SYDNEY (28 October 2025) – It has been confirmed today that a humpback whale calf has drowned after entanglement in a shark net off Coledale Beach, near Wollongong NSW. The dead whale was found still bound in the shark net, near Wombarra.
The New South Wales Government returned shark nets to 51 locations along NSW beaches this September, when the humpback migration was still well underway.
"The New South Wales shark nets have always been a risk to migrating humpback whales, so we're not surprised this tragic, avoidable, and fatal entanglement has happened. A migrating whale calf is now dead and it's because of the Government's reluctance to remove the shark nets," said Humane World for Animals marine biologist Lawrence Chlebeck.
"Shark nets do not benefit public safety. Scientists have determined there is no difference in the risk of a shark bite between a netted and a non-netted beach. All shark nets do is needlessly kill marine wildlife.
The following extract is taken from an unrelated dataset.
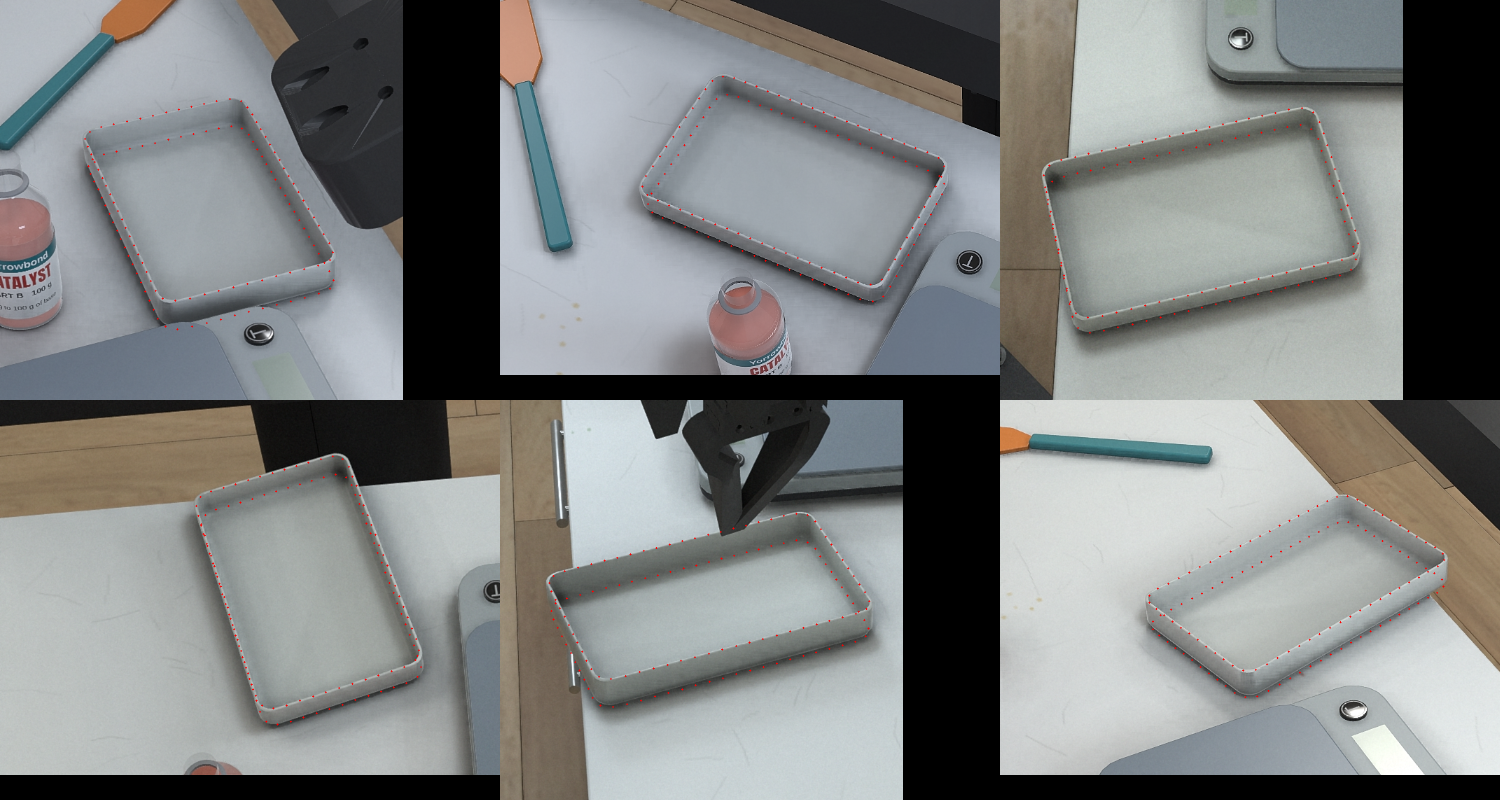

"Scientists warn that the nets can even increase risks to the public because dead and dying animals caught in them attract sharks. With all the modern technology that is already in place at our beaches to prevent shark bites, it is time for the Minns Government to get the deadly nets out of the water."
The Minns Government had been planning a trial removal of shark nets from three locations in NSW this summer season but paused it, following the tragic loss of a surfer at Dee Why Beach. It was widely noted that there was a shark net in operation at that beach at the time of the incident.
"Humane World for Animals asks the Minns Government to acknowledge that shark nets are ineffective for public safety and to reinstate plans to remove the nets as a matter of urgency," said Mr Chlebeck.
This death of a whale calf in New South Wales follows the entanglement of 15 humpback whales in Queensland shark nets during this migration season.